Henri Durand

Amour.

Quand il se fait bien tard, et que malgré la nuit
Je promène incertain ma fiévreuse insomnie,
Tâchant de ramener le sommeil qui me fuit,
Oh ! pourquoi suis-je donc fatigué de ma vie ?
 
Lorsque vers cet asile où tranquille elle dort,
J’erre comme entraîné par de magiques charmes,
Pour mes sens égarés ce lieu semble être un port ;
Près d’elle seulement sont plus douces mes larmes.
 
Oh ! dites-moi pourquoi je désire en mon cœur
Quelque chose de plus, quand je sais qu’elle m’aime
Et qu’elle brûle aussi de cette même ardeur
             Dont je brûle moi-même ?
 
Dites-moi, savez-vous ? Pendant les belles nuits,
Alors que dort le flot où se mire l’étoile,
Que sur l’onde et dans l’air se taisent tous les bruits,
   Et que la nuit nous couvre de son voile ;
 
Oh ! savez-vous pourquoi, pressant, baisant ses mains,
Assis à ses genoux je pleure ainsi près d’elle,
Quand nous sommes bien seuls, loin de tous les humains,
   Et que son souffle à mon souffle se mêle ?
 
Et d’autres fois encore, près de la vieille tour,
Quand sur le ciel bien noir s’amassent les nuages,
Et que, nous confiant dans notre double amour,
Nous écoutons gronder et passer les orages ;
 
Oh ! dites-moi pourquoi s’appuyant sur mon cœur,
Soupire et tremble ainsi sa poitrine adorée ?

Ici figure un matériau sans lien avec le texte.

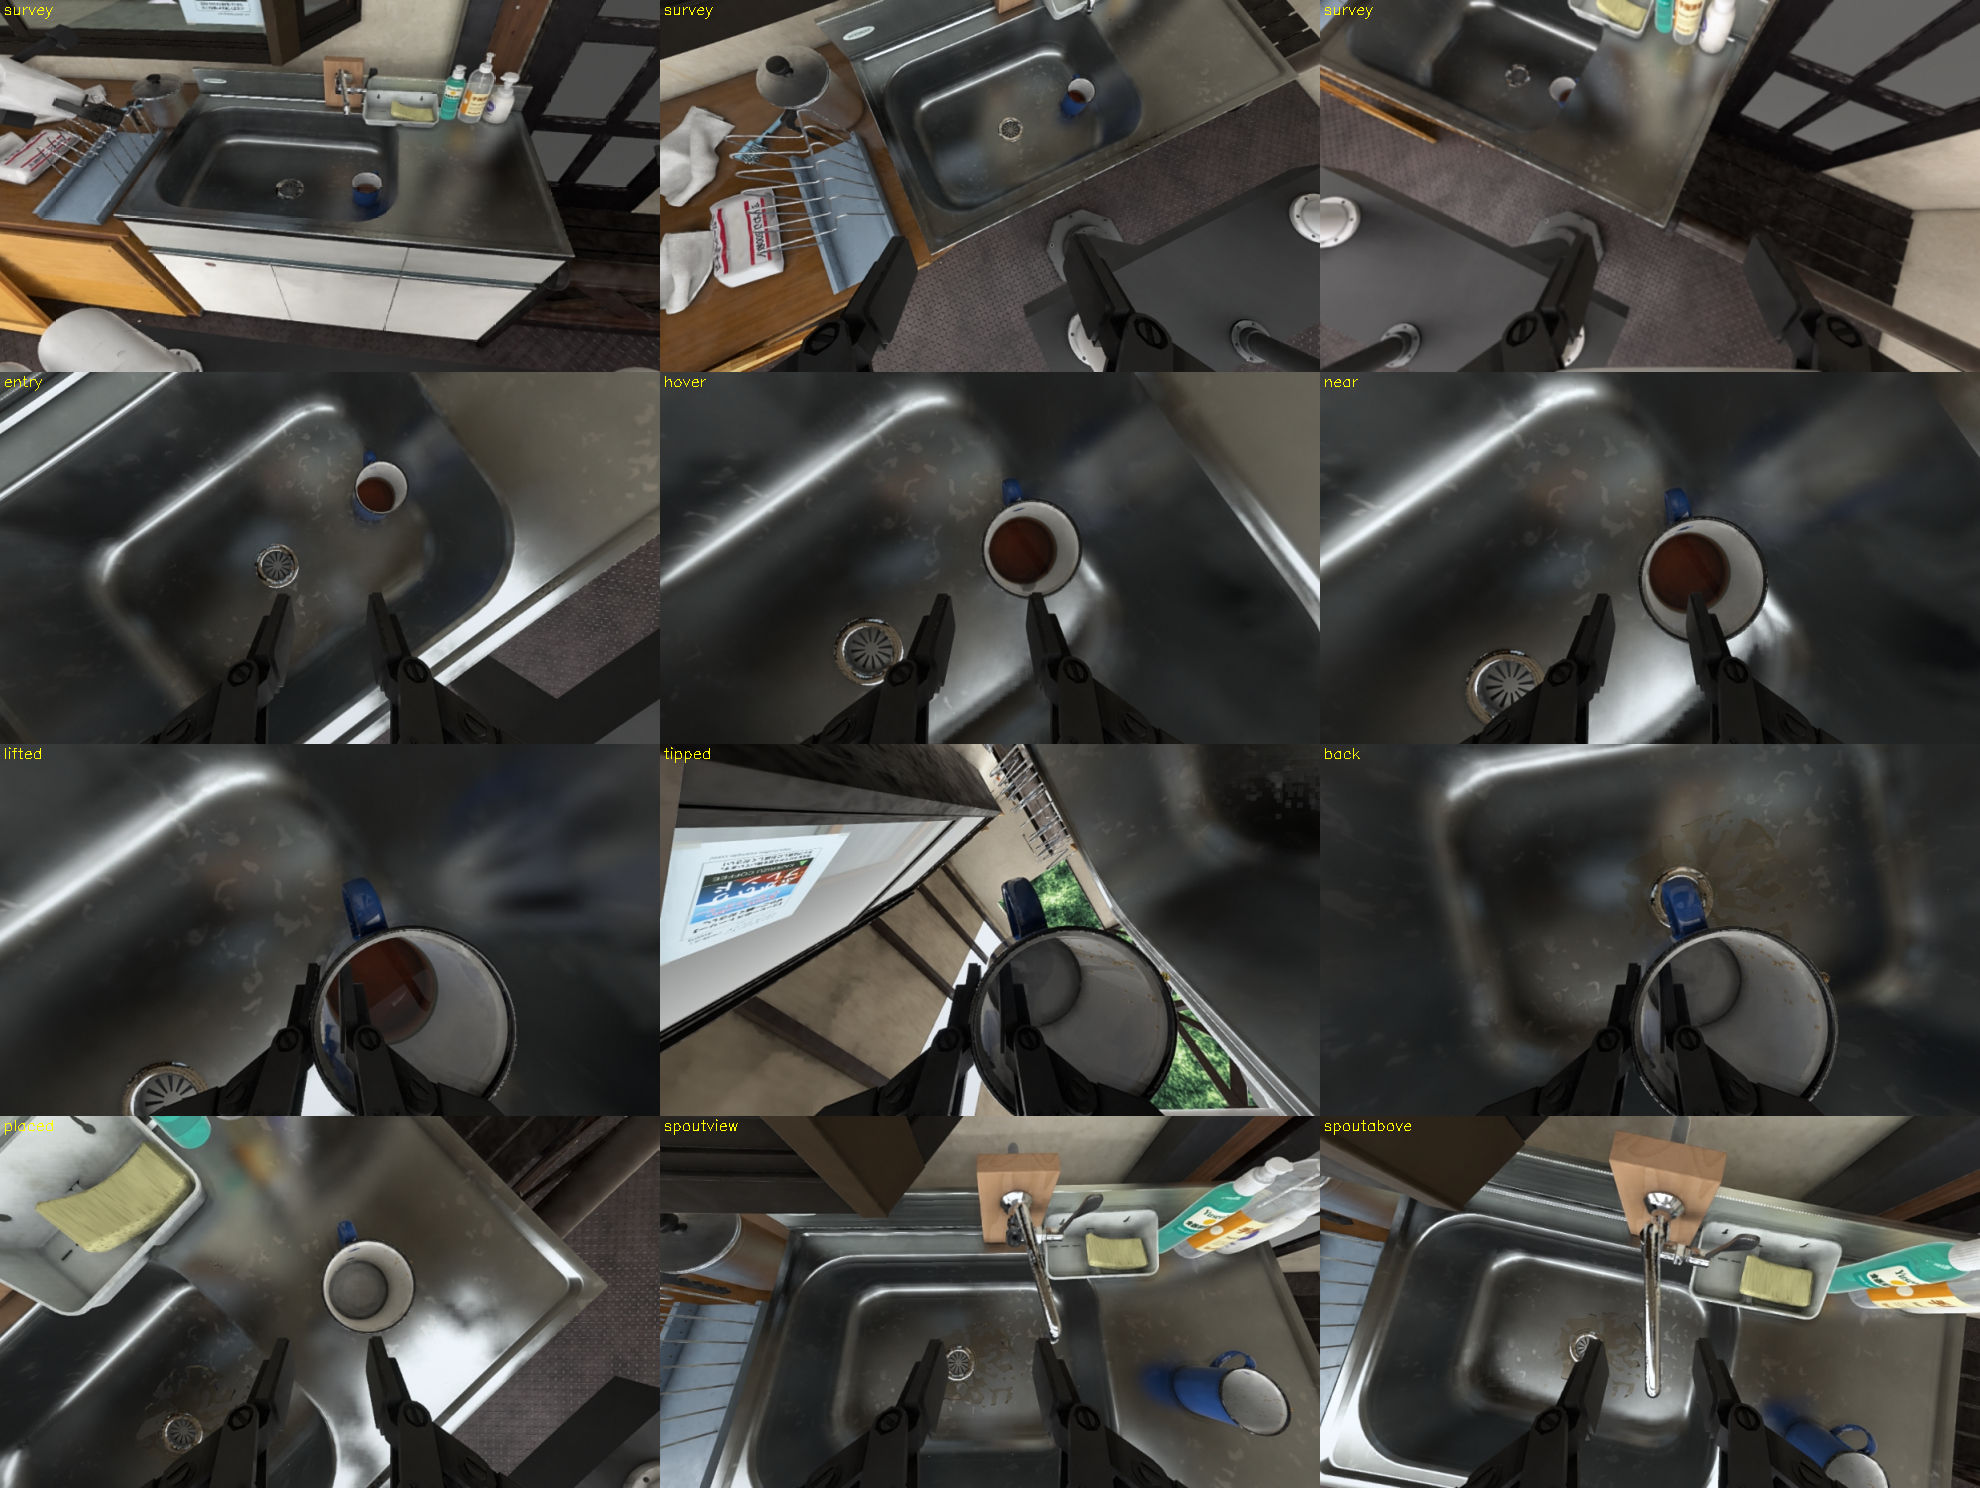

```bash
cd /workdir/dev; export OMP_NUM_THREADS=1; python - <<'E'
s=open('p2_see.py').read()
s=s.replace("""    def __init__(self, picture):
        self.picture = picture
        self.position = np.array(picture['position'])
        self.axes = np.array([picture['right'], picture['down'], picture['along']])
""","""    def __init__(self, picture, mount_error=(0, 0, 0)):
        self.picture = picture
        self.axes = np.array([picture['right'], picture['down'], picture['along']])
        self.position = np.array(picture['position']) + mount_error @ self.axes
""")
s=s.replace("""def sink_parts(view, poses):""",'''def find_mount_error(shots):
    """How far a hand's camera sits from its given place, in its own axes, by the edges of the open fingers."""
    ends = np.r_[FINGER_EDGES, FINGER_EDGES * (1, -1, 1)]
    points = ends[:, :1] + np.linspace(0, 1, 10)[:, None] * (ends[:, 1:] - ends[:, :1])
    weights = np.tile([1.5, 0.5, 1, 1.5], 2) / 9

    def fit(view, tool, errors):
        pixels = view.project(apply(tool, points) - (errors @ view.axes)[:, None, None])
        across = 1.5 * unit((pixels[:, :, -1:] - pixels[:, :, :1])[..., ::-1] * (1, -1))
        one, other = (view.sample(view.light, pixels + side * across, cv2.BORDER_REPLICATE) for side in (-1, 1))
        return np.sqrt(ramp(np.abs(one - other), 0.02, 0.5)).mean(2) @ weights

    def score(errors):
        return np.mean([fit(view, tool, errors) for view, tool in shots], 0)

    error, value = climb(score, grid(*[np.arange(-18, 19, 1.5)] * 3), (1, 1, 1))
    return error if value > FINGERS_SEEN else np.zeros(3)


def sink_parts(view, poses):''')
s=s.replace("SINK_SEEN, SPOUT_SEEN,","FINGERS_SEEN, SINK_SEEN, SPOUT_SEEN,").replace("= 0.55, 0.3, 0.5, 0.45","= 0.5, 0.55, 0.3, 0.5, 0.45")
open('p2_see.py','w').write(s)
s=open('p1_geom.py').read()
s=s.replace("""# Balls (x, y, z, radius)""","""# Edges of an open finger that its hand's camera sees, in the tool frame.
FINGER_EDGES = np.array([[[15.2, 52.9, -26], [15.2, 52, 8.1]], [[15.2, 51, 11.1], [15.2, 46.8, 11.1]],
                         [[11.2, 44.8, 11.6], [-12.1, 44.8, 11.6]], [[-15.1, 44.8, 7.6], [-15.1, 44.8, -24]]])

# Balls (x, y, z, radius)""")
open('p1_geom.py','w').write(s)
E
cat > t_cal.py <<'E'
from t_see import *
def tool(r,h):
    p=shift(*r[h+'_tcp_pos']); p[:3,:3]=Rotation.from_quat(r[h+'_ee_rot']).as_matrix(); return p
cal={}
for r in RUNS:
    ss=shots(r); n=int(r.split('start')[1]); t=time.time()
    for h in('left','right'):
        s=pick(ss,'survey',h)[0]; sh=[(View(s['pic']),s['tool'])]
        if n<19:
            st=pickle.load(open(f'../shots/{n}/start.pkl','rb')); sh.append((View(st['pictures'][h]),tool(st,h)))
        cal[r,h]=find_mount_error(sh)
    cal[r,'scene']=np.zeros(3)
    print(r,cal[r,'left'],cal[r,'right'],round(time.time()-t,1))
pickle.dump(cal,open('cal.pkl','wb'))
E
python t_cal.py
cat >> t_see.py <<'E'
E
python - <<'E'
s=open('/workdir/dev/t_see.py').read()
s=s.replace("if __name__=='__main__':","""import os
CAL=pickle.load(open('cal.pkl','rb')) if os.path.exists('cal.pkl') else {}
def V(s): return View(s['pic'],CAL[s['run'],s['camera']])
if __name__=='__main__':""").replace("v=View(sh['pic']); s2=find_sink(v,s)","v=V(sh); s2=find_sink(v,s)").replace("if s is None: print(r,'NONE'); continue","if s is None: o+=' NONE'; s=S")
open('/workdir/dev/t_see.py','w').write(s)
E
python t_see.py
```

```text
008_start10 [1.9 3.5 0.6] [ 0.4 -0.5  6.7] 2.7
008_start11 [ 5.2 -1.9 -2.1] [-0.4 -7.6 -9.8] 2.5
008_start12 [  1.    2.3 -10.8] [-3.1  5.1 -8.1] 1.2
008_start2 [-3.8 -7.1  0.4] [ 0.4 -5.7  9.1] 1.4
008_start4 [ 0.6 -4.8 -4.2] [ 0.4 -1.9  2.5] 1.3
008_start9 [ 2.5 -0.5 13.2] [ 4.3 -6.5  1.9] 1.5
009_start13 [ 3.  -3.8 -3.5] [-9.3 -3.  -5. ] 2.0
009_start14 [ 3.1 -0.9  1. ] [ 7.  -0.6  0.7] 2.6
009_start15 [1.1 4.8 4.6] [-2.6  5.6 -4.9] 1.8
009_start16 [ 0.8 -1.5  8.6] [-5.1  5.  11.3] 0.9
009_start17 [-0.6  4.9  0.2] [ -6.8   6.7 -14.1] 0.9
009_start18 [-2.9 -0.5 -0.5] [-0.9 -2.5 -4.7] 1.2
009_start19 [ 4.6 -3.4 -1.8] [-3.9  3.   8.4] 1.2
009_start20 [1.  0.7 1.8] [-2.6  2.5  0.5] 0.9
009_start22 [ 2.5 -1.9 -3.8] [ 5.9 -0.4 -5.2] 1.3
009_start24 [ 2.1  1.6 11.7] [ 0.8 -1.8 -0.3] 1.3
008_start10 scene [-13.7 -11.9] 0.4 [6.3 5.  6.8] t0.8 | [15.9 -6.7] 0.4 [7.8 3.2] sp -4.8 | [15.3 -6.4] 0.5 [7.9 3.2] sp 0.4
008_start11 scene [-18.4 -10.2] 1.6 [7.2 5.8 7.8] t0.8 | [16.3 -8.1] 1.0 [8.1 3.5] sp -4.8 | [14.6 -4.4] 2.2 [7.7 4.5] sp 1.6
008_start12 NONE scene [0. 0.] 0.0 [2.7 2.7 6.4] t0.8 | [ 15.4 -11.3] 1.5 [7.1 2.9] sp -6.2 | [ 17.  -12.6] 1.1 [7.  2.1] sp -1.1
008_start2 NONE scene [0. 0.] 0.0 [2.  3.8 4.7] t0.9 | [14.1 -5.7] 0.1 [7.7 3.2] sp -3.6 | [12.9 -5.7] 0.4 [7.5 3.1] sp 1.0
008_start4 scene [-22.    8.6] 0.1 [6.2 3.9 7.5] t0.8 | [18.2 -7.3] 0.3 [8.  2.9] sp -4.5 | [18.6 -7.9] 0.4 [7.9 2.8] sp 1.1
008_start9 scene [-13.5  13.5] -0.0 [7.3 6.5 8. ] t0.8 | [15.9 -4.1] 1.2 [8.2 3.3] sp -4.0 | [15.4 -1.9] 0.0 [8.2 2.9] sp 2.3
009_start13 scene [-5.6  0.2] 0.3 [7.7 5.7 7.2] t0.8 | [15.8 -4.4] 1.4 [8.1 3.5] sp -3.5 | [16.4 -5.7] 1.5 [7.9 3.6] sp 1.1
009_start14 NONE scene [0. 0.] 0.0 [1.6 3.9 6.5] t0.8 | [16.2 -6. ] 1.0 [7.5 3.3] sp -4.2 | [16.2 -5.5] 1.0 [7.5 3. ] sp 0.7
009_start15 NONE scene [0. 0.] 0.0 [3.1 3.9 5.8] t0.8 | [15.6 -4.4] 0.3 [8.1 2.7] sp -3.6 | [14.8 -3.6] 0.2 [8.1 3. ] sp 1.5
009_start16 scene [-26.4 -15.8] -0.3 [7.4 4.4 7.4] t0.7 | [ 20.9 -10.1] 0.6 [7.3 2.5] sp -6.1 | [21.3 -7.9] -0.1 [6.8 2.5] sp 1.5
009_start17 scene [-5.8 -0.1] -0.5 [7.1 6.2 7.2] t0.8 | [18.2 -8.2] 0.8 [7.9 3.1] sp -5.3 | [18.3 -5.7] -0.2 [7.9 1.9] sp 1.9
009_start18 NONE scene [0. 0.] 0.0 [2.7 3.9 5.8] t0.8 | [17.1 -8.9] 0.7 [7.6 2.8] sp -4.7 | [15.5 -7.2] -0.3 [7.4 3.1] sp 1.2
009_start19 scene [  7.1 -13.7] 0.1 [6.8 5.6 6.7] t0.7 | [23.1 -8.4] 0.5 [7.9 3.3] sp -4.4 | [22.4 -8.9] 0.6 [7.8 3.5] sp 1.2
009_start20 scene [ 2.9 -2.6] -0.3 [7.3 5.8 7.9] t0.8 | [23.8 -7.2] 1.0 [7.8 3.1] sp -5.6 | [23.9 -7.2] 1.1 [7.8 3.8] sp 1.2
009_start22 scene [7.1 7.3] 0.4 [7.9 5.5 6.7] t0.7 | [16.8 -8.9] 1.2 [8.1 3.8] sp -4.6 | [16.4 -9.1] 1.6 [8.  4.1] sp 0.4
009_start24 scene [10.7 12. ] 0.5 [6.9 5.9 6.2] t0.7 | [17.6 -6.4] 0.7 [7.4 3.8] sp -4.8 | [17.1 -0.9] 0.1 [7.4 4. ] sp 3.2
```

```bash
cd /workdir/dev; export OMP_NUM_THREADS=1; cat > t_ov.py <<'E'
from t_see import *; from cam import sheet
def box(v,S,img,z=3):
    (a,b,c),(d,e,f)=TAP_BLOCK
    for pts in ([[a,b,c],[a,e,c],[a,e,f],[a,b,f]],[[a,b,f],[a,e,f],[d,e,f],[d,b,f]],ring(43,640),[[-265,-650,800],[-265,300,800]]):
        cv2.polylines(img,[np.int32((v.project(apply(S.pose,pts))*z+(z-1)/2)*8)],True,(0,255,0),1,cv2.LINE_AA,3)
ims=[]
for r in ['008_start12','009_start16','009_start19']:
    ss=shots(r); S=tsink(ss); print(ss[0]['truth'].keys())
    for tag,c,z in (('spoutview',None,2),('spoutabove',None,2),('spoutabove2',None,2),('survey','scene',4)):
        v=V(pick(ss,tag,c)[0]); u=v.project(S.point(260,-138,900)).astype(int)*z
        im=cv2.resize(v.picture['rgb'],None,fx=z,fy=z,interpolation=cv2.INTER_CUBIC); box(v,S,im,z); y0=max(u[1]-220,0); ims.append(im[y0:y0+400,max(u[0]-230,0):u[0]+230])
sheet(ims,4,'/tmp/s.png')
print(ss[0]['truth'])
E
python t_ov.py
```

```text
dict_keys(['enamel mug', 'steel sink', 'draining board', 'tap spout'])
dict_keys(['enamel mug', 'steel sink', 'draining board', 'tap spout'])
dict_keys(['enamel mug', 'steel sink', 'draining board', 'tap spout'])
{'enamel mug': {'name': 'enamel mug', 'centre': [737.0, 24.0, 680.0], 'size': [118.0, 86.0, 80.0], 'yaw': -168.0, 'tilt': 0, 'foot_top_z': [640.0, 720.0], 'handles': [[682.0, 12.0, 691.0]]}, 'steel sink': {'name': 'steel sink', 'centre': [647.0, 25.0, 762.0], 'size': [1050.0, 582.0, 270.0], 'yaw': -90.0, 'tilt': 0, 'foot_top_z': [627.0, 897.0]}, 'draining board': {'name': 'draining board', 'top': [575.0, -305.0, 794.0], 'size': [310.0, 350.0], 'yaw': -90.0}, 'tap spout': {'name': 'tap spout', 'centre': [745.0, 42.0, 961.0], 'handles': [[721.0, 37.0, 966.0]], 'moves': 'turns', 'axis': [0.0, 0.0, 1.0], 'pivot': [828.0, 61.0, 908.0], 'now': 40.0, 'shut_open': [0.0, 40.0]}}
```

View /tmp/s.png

Pourtant, pour apaiser notre soif de bonheur,
Nous avons notre amour, coupe à peine effleurée.
 
Oh ! dites, savez-vous ? Quand au fond des grands bois
Nous allons nous bercer de notre rêverie,
Et que du rossignol chante la douce voix
Ou celle du ruisseau coulant dans la prairie ;
 
Quand je lis tout son cœur dans l’azur de ses yeux,
Pourquoi d’autres désirs naissent-ils dans mon âme ?
Pourquoi donc mes regards, se tournant vers les cieux,
Semblent-ils demander encore une autre flamme ?
 
Je devrais être heureux, et voici, je soupire ;
Je pleure, je me plais à nourrir en mon sein
Une triste pensée, et tout mon cœur aspire
Vers un amour encore plus céleste et plus saint.
 
Elle aussi, cette amante et si pure et si tendre,
Elle que j’aime tant ;—hélas ! combien de fois
Je crus la voir trembler, ou bien je crus entendre
Des soupirs et des pleurs se mêler à sa voix !
 
C’est qu’ici-bas toujours la cruelle souffrance
Accompagne l’amour, que seulement aux cieux,
Vers lesquels nous tendons, guidés par l’espérance,
                 Aimer, c’est être heureux.
 
Oh ! c’est que notre amour n’est pas fidèle image
De cet amour divin que demandent nos pleurs.
C’est qu’aussi notre cœur s’épuise avec notre âge,
Que chaque jour, chaque heure apporte des douleurs.
 
C’est que je l’aime trop, que même je t’adore,
Qu’elle est tout mon espoir, l’objet de tous mes vœux.
   Voilà pourquoi mon âme pleure encore,
   Pourquoi je souffre et je suis malheureux.
 
Si notre cœur pouvait, perçant l’obscurité,
S’élever jusqu’à Dieu malgré l’immensité ;
Si nous pouvions l’aimer ainsi que l’aime l’ange,
Alors nous goûterions un bonheur sans mélange ;
 
Car l’amour éternel doit n’être qu’à celui
Qui dominant des temps la sombre et vaste nuit,
Commandant l’infini, cette mer sans rivages,
   Fut notre Dieu, même avant tous les âges.